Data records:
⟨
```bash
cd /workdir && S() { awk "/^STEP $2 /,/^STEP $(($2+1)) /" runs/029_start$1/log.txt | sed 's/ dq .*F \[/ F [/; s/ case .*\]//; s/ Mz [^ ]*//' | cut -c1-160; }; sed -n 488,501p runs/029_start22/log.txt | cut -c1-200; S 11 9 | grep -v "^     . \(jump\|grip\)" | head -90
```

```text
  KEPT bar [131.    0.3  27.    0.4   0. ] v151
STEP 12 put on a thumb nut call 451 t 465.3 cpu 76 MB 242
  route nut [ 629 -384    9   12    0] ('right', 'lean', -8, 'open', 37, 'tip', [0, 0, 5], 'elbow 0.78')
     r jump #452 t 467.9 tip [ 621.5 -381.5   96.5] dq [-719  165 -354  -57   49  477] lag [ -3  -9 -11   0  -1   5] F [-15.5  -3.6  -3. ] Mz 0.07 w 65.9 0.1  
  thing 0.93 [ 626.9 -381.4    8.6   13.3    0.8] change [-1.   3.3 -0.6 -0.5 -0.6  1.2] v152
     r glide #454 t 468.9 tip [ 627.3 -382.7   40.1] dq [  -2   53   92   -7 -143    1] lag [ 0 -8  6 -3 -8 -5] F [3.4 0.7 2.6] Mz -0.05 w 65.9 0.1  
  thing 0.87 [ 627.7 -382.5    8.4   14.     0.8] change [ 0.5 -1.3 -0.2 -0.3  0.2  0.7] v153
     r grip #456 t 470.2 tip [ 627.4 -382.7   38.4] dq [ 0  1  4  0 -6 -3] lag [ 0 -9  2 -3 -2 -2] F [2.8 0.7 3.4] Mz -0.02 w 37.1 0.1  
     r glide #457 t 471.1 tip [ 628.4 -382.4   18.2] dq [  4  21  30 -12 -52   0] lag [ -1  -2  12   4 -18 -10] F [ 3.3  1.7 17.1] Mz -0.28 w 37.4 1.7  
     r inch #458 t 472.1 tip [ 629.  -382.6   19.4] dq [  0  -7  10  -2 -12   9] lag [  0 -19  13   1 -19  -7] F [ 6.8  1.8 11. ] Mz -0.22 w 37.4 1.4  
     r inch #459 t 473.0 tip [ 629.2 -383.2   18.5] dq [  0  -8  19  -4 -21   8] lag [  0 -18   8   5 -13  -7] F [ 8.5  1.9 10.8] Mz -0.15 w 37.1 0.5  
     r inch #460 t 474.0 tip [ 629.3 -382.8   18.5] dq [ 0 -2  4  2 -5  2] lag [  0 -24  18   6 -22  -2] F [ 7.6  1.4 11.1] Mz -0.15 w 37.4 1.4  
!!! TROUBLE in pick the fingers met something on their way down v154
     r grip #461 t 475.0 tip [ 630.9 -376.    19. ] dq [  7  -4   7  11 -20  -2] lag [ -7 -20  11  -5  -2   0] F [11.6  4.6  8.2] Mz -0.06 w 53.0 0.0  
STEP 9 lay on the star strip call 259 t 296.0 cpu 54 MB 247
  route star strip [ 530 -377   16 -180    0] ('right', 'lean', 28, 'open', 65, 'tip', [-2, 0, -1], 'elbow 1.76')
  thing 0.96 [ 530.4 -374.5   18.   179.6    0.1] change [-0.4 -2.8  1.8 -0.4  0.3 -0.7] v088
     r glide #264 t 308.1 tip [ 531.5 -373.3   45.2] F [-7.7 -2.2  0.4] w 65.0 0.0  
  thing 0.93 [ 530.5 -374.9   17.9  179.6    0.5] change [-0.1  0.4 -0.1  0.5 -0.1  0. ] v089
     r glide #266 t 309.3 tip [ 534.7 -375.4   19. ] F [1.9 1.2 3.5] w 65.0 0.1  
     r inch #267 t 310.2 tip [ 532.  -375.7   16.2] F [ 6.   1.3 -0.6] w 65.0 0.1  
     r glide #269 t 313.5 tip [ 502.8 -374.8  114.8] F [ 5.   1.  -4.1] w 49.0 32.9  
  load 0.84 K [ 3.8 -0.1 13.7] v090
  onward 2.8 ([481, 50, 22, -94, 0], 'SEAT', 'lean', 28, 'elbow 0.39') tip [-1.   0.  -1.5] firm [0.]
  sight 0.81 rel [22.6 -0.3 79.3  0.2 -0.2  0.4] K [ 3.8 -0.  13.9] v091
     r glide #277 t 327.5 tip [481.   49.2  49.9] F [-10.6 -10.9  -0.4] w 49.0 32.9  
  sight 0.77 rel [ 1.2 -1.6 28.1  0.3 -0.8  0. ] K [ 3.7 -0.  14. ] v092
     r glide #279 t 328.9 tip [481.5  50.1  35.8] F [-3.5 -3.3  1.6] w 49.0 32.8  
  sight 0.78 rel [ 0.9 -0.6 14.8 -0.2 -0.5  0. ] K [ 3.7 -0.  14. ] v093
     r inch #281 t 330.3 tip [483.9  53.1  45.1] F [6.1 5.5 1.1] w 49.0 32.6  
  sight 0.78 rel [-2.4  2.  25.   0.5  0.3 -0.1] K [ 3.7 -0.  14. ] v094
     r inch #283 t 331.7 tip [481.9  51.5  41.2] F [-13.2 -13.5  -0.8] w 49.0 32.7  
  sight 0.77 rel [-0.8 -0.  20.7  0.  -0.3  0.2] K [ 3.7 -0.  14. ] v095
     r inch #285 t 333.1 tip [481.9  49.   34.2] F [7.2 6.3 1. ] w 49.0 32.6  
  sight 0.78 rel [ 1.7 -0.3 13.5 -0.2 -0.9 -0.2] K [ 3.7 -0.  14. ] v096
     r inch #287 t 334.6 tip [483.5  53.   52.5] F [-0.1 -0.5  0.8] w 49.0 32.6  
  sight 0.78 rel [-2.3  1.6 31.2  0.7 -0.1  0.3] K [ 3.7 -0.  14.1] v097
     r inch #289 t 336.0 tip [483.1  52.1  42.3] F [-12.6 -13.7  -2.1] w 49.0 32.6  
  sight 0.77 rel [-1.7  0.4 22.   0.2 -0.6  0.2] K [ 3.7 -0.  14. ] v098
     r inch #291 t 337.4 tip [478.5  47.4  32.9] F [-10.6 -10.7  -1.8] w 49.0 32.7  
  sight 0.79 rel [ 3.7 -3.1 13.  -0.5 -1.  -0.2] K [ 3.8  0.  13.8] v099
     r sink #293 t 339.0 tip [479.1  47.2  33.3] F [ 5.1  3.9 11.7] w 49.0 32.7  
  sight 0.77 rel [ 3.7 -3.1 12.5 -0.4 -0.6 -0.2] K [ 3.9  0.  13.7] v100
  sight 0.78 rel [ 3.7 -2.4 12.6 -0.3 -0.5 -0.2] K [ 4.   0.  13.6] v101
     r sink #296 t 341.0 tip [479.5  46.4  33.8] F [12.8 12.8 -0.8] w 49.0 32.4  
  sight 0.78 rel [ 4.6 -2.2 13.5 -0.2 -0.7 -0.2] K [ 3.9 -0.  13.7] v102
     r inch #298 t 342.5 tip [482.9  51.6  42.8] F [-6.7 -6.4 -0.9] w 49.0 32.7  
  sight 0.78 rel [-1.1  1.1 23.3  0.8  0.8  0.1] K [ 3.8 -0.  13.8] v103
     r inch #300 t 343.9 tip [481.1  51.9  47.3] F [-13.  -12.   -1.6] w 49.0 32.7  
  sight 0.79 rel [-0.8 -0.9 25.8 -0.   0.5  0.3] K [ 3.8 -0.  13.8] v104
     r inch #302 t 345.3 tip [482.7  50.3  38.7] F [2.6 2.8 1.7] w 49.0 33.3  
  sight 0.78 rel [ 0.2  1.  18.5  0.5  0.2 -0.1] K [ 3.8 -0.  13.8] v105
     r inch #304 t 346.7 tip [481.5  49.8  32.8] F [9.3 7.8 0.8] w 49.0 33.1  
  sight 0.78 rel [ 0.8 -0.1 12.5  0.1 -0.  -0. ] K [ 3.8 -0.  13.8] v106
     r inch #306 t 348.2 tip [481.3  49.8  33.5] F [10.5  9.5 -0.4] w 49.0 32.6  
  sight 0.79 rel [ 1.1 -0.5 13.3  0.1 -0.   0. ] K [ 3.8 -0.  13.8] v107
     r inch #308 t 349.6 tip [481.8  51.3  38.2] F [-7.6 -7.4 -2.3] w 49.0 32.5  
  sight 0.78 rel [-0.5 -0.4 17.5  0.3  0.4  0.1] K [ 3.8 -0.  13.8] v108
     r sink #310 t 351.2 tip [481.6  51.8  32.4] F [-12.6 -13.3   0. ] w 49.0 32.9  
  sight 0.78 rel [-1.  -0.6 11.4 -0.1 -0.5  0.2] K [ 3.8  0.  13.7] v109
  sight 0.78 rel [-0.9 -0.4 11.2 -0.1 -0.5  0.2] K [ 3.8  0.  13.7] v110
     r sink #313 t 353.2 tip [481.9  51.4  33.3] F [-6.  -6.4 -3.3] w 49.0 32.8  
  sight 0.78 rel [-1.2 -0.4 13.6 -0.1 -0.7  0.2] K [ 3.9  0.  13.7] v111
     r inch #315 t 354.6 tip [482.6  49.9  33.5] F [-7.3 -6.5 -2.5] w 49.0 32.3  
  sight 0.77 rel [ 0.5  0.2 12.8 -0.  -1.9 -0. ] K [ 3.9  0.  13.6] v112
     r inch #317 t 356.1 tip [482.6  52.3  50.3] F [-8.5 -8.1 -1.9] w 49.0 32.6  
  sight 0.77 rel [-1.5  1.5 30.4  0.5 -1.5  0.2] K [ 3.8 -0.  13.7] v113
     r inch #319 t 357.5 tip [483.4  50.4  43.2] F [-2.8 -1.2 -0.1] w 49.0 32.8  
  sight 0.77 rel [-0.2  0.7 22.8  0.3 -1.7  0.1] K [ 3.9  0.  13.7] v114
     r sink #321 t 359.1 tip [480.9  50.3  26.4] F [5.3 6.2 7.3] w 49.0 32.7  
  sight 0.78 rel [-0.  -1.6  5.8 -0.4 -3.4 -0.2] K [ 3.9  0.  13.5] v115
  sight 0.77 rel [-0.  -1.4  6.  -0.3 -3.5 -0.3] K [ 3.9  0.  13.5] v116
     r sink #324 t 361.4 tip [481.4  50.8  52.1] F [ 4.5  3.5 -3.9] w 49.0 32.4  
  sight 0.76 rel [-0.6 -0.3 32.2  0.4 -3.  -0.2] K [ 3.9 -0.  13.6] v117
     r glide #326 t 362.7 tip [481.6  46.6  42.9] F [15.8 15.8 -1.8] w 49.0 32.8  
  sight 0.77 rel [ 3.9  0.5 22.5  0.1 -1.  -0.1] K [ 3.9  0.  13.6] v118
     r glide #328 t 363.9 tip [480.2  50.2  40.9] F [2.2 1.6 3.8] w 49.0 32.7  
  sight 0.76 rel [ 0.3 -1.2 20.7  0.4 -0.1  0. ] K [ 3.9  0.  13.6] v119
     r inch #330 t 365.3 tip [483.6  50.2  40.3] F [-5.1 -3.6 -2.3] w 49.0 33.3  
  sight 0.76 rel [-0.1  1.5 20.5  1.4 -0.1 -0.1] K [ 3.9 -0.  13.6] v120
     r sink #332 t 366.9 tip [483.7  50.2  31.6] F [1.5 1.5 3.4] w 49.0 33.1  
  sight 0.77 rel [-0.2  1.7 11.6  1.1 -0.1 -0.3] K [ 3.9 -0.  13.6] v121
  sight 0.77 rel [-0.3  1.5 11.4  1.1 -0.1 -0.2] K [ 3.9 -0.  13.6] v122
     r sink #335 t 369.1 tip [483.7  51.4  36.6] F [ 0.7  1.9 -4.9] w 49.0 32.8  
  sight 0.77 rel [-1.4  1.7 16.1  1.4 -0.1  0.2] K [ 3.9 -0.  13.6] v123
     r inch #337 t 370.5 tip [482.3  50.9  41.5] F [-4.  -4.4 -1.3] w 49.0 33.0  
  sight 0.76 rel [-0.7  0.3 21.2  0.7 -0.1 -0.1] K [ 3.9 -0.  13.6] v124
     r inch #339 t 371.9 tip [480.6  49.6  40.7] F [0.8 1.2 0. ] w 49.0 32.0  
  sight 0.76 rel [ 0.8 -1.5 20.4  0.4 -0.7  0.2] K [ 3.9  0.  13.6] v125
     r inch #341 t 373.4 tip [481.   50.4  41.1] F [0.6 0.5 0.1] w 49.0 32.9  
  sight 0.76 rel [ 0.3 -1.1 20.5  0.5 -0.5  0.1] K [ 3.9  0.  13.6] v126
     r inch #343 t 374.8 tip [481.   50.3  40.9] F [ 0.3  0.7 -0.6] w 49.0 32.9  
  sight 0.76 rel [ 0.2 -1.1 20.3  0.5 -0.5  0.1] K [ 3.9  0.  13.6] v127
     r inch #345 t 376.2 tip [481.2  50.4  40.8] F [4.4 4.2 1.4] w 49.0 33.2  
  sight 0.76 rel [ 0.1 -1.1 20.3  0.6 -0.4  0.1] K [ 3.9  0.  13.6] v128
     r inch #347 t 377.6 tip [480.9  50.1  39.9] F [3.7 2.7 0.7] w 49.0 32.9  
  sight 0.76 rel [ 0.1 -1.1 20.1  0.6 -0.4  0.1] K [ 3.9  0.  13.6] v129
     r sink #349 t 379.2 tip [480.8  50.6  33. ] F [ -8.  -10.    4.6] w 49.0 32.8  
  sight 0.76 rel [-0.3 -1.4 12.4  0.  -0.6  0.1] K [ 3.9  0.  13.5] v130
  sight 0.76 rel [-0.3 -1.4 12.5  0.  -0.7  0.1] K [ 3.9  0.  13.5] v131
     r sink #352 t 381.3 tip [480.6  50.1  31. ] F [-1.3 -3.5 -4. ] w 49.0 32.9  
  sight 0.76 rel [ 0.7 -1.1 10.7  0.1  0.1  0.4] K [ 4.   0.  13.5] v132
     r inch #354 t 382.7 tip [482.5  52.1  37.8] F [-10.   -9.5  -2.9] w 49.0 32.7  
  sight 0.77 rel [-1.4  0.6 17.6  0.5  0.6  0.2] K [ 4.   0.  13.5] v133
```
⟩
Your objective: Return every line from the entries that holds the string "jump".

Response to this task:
cd /workdir && S() { awk "/^STEP $2 /,/^STEP $(($2+1)) /" runs/029_start$1/log.txt | sed 's/ dq .*F \[/ F [/; s/ case .*\]//; s/ Mz [^ ]*//' | cut -c1-160; }; sed -n 488,501p runs/029_start22/log.txt | cut -c1-200; S 11 9 | grep -v "^     . \(jump\|grip\)" | head -90
     r jump #452 t 467.9 tip [ 621.5 -381.5   96.5] dq [-719  165 -354  -57   49  477] lag [ -3  -9 -11   0  -1   5] F [-15.5  -3.6  -3. ] Mz 0.07 w 65.9 0.1  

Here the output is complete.